Val Zavala>> It takes about ten dollars an hour to live even minimally here in southern California. That's what's considered a living wage. Recently the city of Los Angeles required a certain group of hotels to pay that living wage. Well, that sparked a major controversy and the question is, will it do more harm than good?

We brought together Carol Schatz of the Central City Association representing the hotels and James Elmendorf of the Los Angeles Alliance for a New Economy representing workers. Joining them is David Lehrer of CommUnity Advocates. Our segment is funded by Ralph Tornberg.

David Lehrer>> James, Carol, last November the City Council passed a living wage ordinance affecting thirteen hotels near the Los Angeles Airport. Now with some headlines, the ballot measure and whether the City Council is going to rescind or not rescind the ordinance. In a nutshell, what's the ordinance all about?

James Elmendorf>> The ordinance is about raising wages of thirty-five hundred workers at thirteen hotels that are airport hotels where these hotels have higher revenue than many other sub-markets in Los Angeles including downtown, but pay twenty percent lower wages. They benefit from the city's huge investment in the Los Angeles Airport. The City Council recognized that it needs to do something to address the incredibly growing gap in poverty in our city.

David Lehrer>> Carol?

Carol Schatz>> Not so. This is about the fact that the unions have been trying to organize those thirteen hotels and they're using the City Council as a wedge and a hammer to allow them to do so. The City Council has no business --

David Lehrer>> -- because they would be exempt from the fact that they've been unionized.

Carol Schatz>> That's right. They'd be exempt from the living wage if they were union hotels. So what business does the City Council have helping labor or helping management. If management came to them and said, "We want to keep the union out and you've got to help us", inappropriate. It is a fight between two commercial interests. The unions will get about two million dollars a year in dues from these covered workers. And it's a precedent, David. That's really important here because we figure it's about three hundred fifty workers that would be covered --

David Lehrer>> -- Three hundred fifty out of all these hotels.

Carol Schatz>> Three hundred fifty people because ninety percent of the employees in these hotels with their tips are making above the living wage. But what happens to the macro economy when you do this? The precedent that is set here is extraordinary and it's enormous because the existing ordinance says that you have to either be contracting with the city or be on city-owned property. These are hotels that pay full freight. They bought their parcels or they're leasing them from a property owner and they have nothing else to do.

David Lehrer>> So there is no nexus.

Carol Schatz>> There is no nexus whatsoever. What's to stop it here?

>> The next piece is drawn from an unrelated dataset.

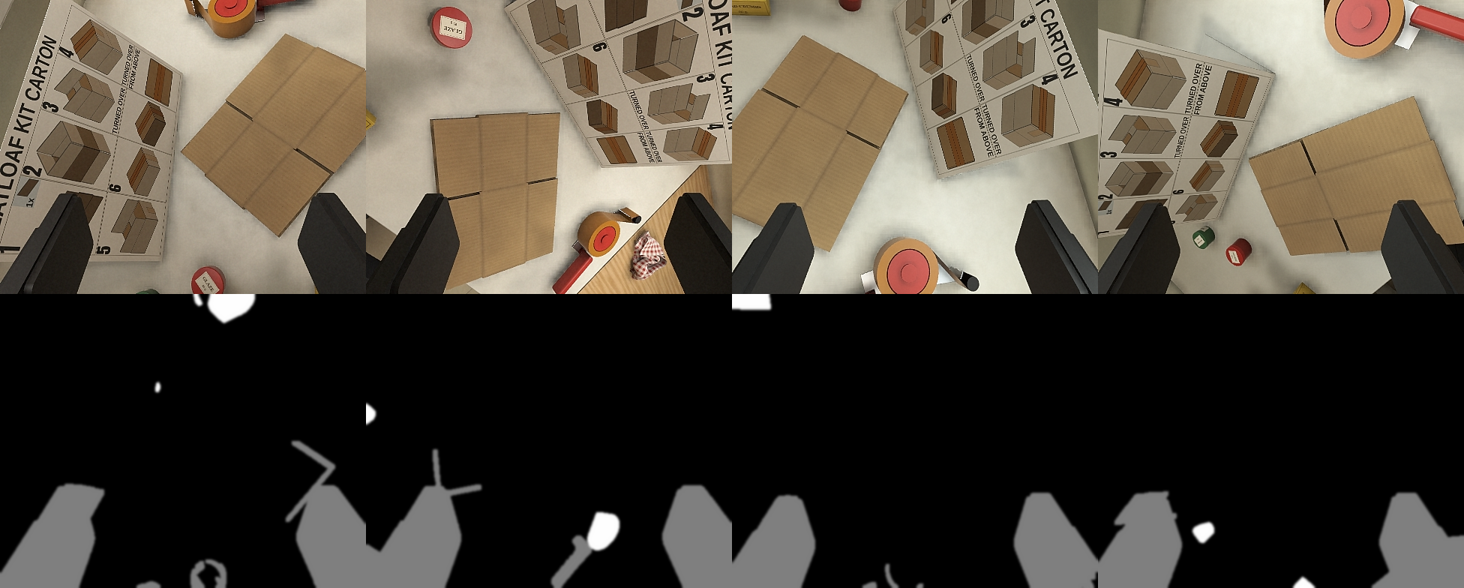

David Lehrer>> Is there a certain reality to what Carol is saying? I mean, this looks like it's targeted on a particular business at a particular time because of whatever and other dynamics. There are only six cities in the entire country that have created living wage ordinances for businesses that don't contract or on city-owned property, so six out of God knows how many thousands --

James Elmendorf>> -- when the living wage that already exists in the city was passed ten years ago, Los Angeles was the third city to have done it. As you said earlier, there are now something like a hundred thirty or a hundred forty cities that have done it. There are six cities that have done this. Clearly it's a way of looking at a specific policy solution. Some of them are big cities. For example, Santa Fe and San Francisco both have citywide minimum wages set up that are higher than the state level.

David Lehrer>> San Francisco has it for all businesses in the city of San Francisco?

James Elmendorf>> Correct. I think, clearly, what the City Council decided and what we believe in this case is that there's a very specific situation and specific problem which is that these hotels do have a nexus, which is that billions of dollars have been invested in growing businesses over there and in the airport.

These hotels do benefit from that investment. These hotels pay dramatically lower wages than hotels around the city. They pay dramatically lower wages than the businesses that are in the airport, so that's the problem that the City Council recognized.

David Lehrer>> But what are the realities that they can pay lower wages? Is there something going on there that's different from hotels around the Van Nuys area or hotels around Burbank?

Carol Schatz>> But that's the whole point. That's where labor just sort of loses all sense of economic reality. There are pressures that, you know, hotels and businesses in geographic areas have to face. But the room rates charged at these hotels are the lowest in the county because of the competitive pressures they feel.

The point is, what is the appropriate role of city government in setting wages and benefits? The city has two primary powers: the police power which is public safety, police and fire and land use. Health and safety is not really one of them.

David Lehrer>> I would imagine there are people who get lousy wages in fifty-five other places in Los Angeles. Why this particular sub set of all the businesses? That's the kind of --

James Elmendorf>> -- there's a couple of reasons. One is this is the largest market of hotels in southern California. There are more hotels here than anywhere else. The wages are significantly lower in these hotels than in any of the other major markets. The only ones that are comparable are some of the really tiny markets that aren't significant tourist generators, so those are the important issues. Then because Los Angeles does such a significant relationship, having invested so much in the airport.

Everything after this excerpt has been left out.